The Broader Context: “Fit and Proper” beyond insurance and finance
The idea of a “fit and proper person” isn’t unique to the insurance or finance industries — it’s a cornerstone of integrity across many regulated professions.
Sectors that apply similar standards include:
- Aviation (for pilots and air traffic controllers)
- Education (for teachers and childcare workers)
- Healthcare (for doctors and nurses)
- Transport and security industries
- Financial services and credit licensing
Typically, assessments focus on three broad elements:
- Honesty and integrity — including criminal history or misconduct checks
- Competence and capability — assessing knowledge, skills, and experience
- Financial soundness — ensuring individuals are not bankrupt or disqualified from holding directorships
For more examples, see the Australian Government’s Fit and Proper Person Requirements.
HR and Governance responsibilities
In most insurance and finance organisations, the Human Resources Manager or a designated compliance officer oversees the Fit and Proper process. This includes collecting and maintaining documentation such as:
- National police check
- Bankruptcy check
- Disqualified persons register check
- Fit and Proper declaration
- Directors’ eligibility declaration
Each record should include basic details (name, date of birth, position, assessment outcome) and evidence that the person was reviewed under GPS 520 criteria. Having an auditable trail isn’t just good practice — it’s what APRA expects when conducting a prudential review.
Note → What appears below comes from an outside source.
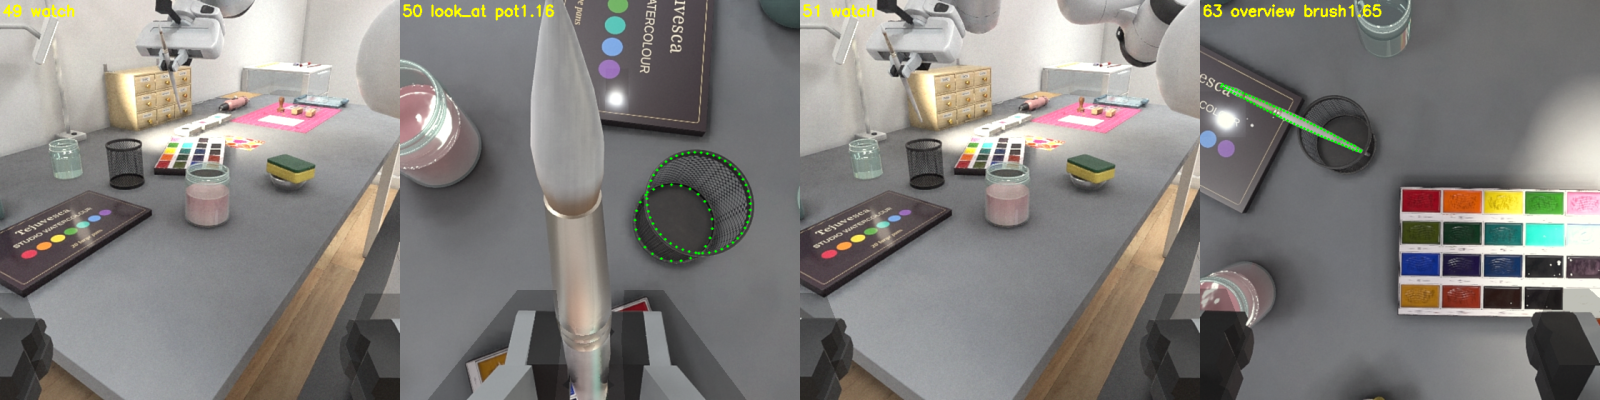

Building a culture of compliance in finance and insurance
Complying with GPS 520 isn’t a “once-a-year” exercise. It should be embedded into your organisation’s governance culture. Regular training and refreshers help keep compliance front of mind. A good Fit and Proper framework isn’t only about avoiding penalties — it’s about ensuring that the people steering your financial or insurance organisation are worthy of the trust placed in them.